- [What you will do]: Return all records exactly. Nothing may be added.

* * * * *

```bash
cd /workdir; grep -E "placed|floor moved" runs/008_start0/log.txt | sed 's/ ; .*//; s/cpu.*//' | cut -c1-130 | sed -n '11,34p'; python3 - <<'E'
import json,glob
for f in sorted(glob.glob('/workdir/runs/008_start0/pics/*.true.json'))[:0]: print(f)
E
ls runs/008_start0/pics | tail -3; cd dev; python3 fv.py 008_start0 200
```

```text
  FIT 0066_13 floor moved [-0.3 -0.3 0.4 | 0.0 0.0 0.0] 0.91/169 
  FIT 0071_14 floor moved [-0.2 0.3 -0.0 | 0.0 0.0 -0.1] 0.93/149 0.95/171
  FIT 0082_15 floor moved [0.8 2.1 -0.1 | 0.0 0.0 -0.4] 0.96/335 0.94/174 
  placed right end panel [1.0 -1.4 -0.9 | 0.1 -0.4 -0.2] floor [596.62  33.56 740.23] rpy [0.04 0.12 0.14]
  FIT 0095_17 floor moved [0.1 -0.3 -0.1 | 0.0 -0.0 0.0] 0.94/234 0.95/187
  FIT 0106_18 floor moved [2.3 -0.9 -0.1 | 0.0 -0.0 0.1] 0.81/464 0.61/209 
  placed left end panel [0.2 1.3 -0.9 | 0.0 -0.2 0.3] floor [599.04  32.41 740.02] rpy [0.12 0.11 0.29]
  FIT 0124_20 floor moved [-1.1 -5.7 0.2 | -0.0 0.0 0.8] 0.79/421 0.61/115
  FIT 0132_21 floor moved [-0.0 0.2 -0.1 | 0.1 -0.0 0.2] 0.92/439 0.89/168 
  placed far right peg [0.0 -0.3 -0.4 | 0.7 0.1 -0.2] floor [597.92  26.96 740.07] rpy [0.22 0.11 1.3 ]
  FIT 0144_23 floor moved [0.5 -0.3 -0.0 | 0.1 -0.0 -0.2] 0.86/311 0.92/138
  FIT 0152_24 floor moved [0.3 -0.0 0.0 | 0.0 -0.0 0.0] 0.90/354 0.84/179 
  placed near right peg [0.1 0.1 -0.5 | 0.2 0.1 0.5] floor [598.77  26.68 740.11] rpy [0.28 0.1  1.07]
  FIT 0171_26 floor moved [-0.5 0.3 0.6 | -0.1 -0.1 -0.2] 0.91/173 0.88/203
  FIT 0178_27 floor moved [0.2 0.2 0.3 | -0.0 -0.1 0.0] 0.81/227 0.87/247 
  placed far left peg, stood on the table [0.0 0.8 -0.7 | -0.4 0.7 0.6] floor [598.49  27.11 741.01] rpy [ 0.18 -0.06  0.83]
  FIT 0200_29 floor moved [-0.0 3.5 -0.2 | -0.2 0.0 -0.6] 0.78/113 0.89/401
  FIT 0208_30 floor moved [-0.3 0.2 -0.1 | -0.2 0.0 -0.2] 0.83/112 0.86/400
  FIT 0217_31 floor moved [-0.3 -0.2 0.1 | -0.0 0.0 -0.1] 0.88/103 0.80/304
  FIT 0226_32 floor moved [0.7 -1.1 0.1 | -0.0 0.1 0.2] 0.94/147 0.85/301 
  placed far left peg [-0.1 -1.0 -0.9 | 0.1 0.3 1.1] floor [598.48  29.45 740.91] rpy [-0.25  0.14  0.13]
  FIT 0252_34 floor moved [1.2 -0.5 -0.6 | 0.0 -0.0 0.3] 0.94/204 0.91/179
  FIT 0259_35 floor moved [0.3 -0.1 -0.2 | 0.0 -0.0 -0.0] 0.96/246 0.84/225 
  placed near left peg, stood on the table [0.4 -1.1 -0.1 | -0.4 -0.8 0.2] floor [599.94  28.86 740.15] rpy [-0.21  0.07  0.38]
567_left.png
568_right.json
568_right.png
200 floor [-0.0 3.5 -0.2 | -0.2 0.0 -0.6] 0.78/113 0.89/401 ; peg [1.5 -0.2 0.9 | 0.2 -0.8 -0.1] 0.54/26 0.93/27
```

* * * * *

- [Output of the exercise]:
```bash
cd /workdir; grep -E "placed|floor moved" runs/008_start0/log.txt | sed 's/ ; .*//; s/cpu.*//' | cut -c1-130 | sed -n '11,34p'; python3 - <<'E'
import json,glob
for f in sorted(glob.glob('/workdir/runs/008_start0/pics/*.true.json'))[:0]: print(f)
E
ls runs/008_start0/pics | tail -3; cd dev; python3 fv.py 008_start0 200
```

```text
  FIT 0066_13 floor moved [-0.3 -0.3 0.4 | 0.0 0.0 0.0] 0.91/169 
  FIT 0071_14 floor moved [-0.2 0.3 -0.0 | 0.0 0.0 -0.1] 0.93/149 0.95/171
  FIT 0082_15 floor moved [0.8 2.1 -0.1 | 0.0 0.0 -0.4] 0.96/335 0.94/174 
  placed right end panel [1.0 -1.4 -0.9 | 0.1 -0.4 -0.2] floor [596.62  33.56 740.23] rpy [0.04 0.12 0.14]
  FIT 0095_17 floor moved [0.1 -0.3 -0.1 | 0.0 -0.0 0.0] 0.94/234 0.95/187
  FIT 0106_18 floor moved [2.3 -0.9 -0.1 | 0.0 -0.0 0.1] 0.81/464 0.61/209 
  placed left end panel [0.2 1.3 -0.9 | 0.0 -0.2 0.3] floor [599.04  32.41 740.02] rpy [0.12 0.11 0.29]
  FIT 0124_20 floor moved [-1.1 -5.7 0.2 | -0.0 0.0 0.8] 0.79/421 0.61/115
  FIT 0132_21 floor moved [-0.0 0.2 -0.1 | 0.1 -0.0 0.2] 0.92/439 0.89/168 
  placed far right peg [0.0 -0.3 -0.4 | 0.7 0.1 -0.2] floor [597.92  26.96 740.07] rpy [0.22 0.11 1.3 ]
  FIT 0144_23 floor moved [0.5 -0.3 -0.0 | 0.1 -0.0 -0.2] 0.86/311 0.92/138
  FIT 0152_24 floor moved [0.3 -0.0 0.0 | 0.0 -0.0 0.0] 0.90/354 0.84/179 
  placed near right peg [0.1 0.1 -0.5 | 0.2 0.1 0.5] floor [598.77  26.68 740.11] rpy [0.28 0.1  1.07]
  FIT 0171_26 floor moved [-0.5 0.3 0.6 | -0.1 -0.1 -0.2] 0.91/173 0.88/203
  FIT 0178_27 floor moved [0.2 0.2 0.3 | -0.0 -0.1 0.0] 0.81/227 0.87/247 
  placed far left peg, stood on the table [0.0 0.8 -0.7 | -0.4 0.7 0.6] floor [598.49  27.11 741.01] rpy [ 0.18 -0.06  0.83]
  FIT 0200_29 floor moved [-0.0 3.5 -0.2 | -0.2 0.0 -0.6] 0.78/113 0.89/401
  FIT 0208_30 floor moved [-0.3 0.2 -0.1 | -0.2 0.0 -0.2] 0.83/112 0.86/400
  FIT 0217_31 floor moved [-0.3 -0.2 0.1 | -0.0 0.0 -0.1] 0.88/103 0.80/304
  FIT 0226_32 floor moved [0.7 -1.1 0.1 | -0.0 0.1 0.2] 0.94/147 0.85/301 
  placed far left peg [-0.1 -1.0 -0.9 | 0.1 0.3 1.1] floor [598.48  29.45 740.91] rpy [-0.25  0.14  0.13]
  FIT 0252_34 floor moved [1.2 -0.5 -0.6 | 0.0 -0.0 0.3] 0.94/204 0.91/179
  FIT 0259_35 floor moved [0.3 -0.1 -0.2 | 0.0 -0.0 -0.0] 0.96/246 0.84/225 
  placed near left peg, stood on the table [0.4 -1.1 -0.1 | -0.4 -0.8 0.2] floor [599.94  28.86 740.15] rpy [-0.21  0.07  0.38]
567_left.png
568_right.json
568_right.png
200 floor [-0.0 3.5 -0.2 | -0.2 0.0 -0.6] 0.78/113 0.89/401 ; peg [1.5 -0.2 0.9 | 0.2 -0.8 -0.1] 0.54/26 0.93/27
```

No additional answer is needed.